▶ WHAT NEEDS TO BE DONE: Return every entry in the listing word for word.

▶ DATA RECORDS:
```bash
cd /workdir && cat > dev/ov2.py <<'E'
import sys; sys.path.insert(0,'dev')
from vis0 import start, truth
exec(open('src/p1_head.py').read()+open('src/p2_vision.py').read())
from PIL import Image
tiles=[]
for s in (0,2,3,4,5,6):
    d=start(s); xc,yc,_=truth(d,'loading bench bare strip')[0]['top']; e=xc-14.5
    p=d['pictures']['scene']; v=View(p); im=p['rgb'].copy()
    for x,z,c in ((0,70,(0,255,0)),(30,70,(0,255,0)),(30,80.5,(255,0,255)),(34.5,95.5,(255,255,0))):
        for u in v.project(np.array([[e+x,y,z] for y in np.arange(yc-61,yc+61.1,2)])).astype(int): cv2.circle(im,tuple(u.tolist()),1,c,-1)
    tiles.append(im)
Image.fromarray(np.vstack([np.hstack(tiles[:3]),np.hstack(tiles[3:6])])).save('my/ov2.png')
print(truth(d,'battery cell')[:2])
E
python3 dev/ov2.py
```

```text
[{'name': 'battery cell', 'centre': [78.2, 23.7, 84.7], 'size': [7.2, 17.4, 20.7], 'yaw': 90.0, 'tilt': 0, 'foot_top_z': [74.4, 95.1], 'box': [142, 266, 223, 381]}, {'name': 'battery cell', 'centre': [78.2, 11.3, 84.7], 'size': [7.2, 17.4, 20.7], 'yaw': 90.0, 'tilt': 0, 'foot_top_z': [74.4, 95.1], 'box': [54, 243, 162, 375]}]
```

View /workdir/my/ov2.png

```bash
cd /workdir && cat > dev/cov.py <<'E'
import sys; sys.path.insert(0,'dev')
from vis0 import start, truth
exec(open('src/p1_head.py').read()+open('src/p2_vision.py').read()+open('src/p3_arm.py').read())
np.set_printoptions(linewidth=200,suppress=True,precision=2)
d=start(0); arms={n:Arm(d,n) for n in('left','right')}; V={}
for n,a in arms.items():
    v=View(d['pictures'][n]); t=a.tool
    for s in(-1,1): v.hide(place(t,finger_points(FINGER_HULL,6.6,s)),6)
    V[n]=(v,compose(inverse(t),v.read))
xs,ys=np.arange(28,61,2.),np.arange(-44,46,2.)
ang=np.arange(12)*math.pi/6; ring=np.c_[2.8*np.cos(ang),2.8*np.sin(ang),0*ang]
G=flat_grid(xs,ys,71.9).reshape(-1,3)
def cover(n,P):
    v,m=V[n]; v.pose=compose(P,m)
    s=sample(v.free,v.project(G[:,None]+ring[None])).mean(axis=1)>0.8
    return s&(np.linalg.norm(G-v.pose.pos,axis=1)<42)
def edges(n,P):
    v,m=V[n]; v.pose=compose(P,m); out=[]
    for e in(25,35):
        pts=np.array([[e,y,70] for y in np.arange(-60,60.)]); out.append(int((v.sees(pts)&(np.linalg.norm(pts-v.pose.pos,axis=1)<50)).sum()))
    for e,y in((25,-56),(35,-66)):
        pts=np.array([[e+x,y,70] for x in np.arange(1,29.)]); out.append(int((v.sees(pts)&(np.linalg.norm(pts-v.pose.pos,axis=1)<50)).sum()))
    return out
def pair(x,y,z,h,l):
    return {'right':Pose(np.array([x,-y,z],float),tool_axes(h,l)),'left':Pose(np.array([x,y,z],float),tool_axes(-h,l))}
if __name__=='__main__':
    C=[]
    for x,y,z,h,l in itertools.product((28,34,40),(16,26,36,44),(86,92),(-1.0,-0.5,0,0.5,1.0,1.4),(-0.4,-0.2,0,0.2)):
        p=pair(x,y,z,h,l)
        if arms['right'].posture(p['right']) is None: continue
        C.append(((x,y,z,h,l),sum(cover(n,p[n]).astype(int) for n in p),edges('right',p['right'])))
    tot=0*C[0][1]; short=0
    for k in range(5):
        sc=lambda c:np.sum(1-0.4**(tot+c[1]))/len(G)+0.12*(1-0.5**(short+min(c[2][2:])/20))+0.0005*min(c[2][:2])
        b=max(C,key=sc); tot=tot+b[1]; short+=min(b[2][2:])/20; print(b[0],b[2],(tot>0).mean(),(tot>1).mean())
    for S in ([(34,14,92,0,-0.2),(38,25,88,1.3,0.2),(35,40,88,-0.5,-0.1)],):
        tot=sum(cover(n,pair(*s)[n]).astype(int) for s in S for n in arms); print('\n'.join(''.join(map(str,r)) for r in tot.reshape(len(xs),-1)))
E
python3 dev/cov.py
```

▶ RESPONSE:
```bash
cd /workdir && cat > dev/ov2.py <<'E'
import sys; sys.path.insert(0,'dev')
from vis0 import start, truth
exec(open('src/p1_head.py').read()+open('src/p2_vision.py').read())
from PIL import Image
tiles=[]
for s in (0,2,3,4,5,6):
    d=start(s); xc,yc,_=truth(d,'loading bench bare strip')[0]['top']; e=xc-14.5
    p=d['pictures']['scene']; v=View(p); im=p['rgb'].copy()
    for x,z,c in ((0,70,(0,255,0)),(30,70,(0,255,0)),(30,80.5,(255,0,255)),(34.5,95.5,(255,255,0))):
        for u in v.project(np.array([[e+x,y,z] for y in np.arange(yc-61,yc+61.1,2)])).astype(int): cv2.circle(im,tuple(u.tolist()),1,c,-1)
    tiles.append(im)
Image.fromarray(np.vstack([np.hstack(tiles[:3]),np.hstack(tiles[3:6])])).save('my/ov2.png')
print(truth(d,'battery cell')[:2])
E
python3 dev/ov2.py
```

```text
[{'name': 'battery cell', 'centre': [78.2, 23.7, 84.7], 'size': [7.2, 17.4, 20.7], 'yaw': 90.0, 'tilt': 0, 'foot_top_z': [74.4, 95.1], 'box': [142, 266, 223, 381]}, {'name': 'battery cell', 'centre': [78.2, 11.3, 84.7], 'size': [7.2, 17.4, 20.7], 'yaw': 90.0, 'tilt': 0, 'foot_top_z': [74.4, 95.1], 'box': [54, 243, 162, 375]}]
```

View /workdir/my/ov2.png

```bash
cd /workdir && cat > dev/cov.py <<'E'
import sys; sys.path.insert(0,'dev')
from vis0 import start, truth
exec(open('src/p1_head.py').read()+open('src/p2_vision.py').read()+open('src/p3_arm.py').read())
np.set_printoptions(linewidth=200,suppress=True,precision=2)
d=start(0); arms={n:Arm(d,n) for n in('left','right')}; V={}
for n,a in arms.items():
    v=View(d['pictures'][n]); t=a.tool
    for s in(-1,1): v.hide(place(t,finger_points(FINGER_HULL,6.6,s)),6)
    V[n]=(v,compose(inverse(t),v.read))
xs,ys=np.arange(28,61,2.),np.arange(-44,46,2.)
ang=np.arange(12)*math.pi/6; ring=np.c_[2.8*np.cos(ang),2.8*np.sin(ang),0*ang]
G=flat_grid(xs,ys,71.9).reshape(-1,3)
def cover(n,P):
    v,m=V[n]; v.pose=compose(P,m)
    s=sample(v.free,v.project(G[:,None]+ring[None])).mean(axis=1)>0.8
    return s&(np.linalg.norm(G-v.pose.pos,axis=1)<42)
def edges(n,P):
    v,m=V[n]; v.pose=compose(P,m); out=[]
    for e in(25,35):
        pts=np.array([[e,y,70] for y in np.arange(-60,60.)]); out.append(int((v.sees(pts)&(np.linalg.norm(pts-v.pose.pos,axis=1)<50)).sum()))
    for e,y in((25,-56),(35,-66)):
        pts=np.array([[e+x,y,70] for x in np.arange(1,29.)]); out.append(int((v.sees(pts)&(np.linalg.norm(pts-v.pose.pos,axis=1)<50)).sum()))
    return out
def pair(x,y,z,h,l):
    return {'right':Pose(np.array([x,-y,z],float),tool_axes(h,l)),'left':Pose(np.array([x,y,z],float),tool_axes(-h,l))}
if __name__=='__main__':
    C=[]
    for x,y,z,h,l in itertools.product((28,34,40),(16,26,36,44),(86,92),(-1.0,-0.5,0,0.5,1.0,1.4),(-0.4,-0.2,0,0.2)):
        p=pair(x,y,z,h,l)
        if arms['right'].posture(p['right']) is None: continue
        C.append(((x,y,z,h,l),sum(cover(n,p[n]).astype(int) for n in p),edges('right',p['right'])))
    tot=0*C[0][1]; short=0
    for k in range(5):
        sc=lambda c:np.sum(1-0.4**(tot+c[1]))/len(G)+0.12*(1-0.5**(short+min(c[2][2:])/20))+0.0005*min(c[2][:2])
        b=max(C,key=sc); tot=tot+b[1]; short+=min(b[2][2:])/20; print(b[0],b[2],(tot>0).mean(),(tot>1).mean())
    for S in ([(34,14,92,0,-0.2),(38,25,88,1.3,0.2),(35,40,88,-0.5,-0.1)],):
        tot=sum(cover(n,pair(*s)[n]).astype(int) for s in S for n in arms); print('\n'.join(''.join(map(str,r)) for r in tot.reshape(len(xs),-1)))
E
python3 dev/cov.py
```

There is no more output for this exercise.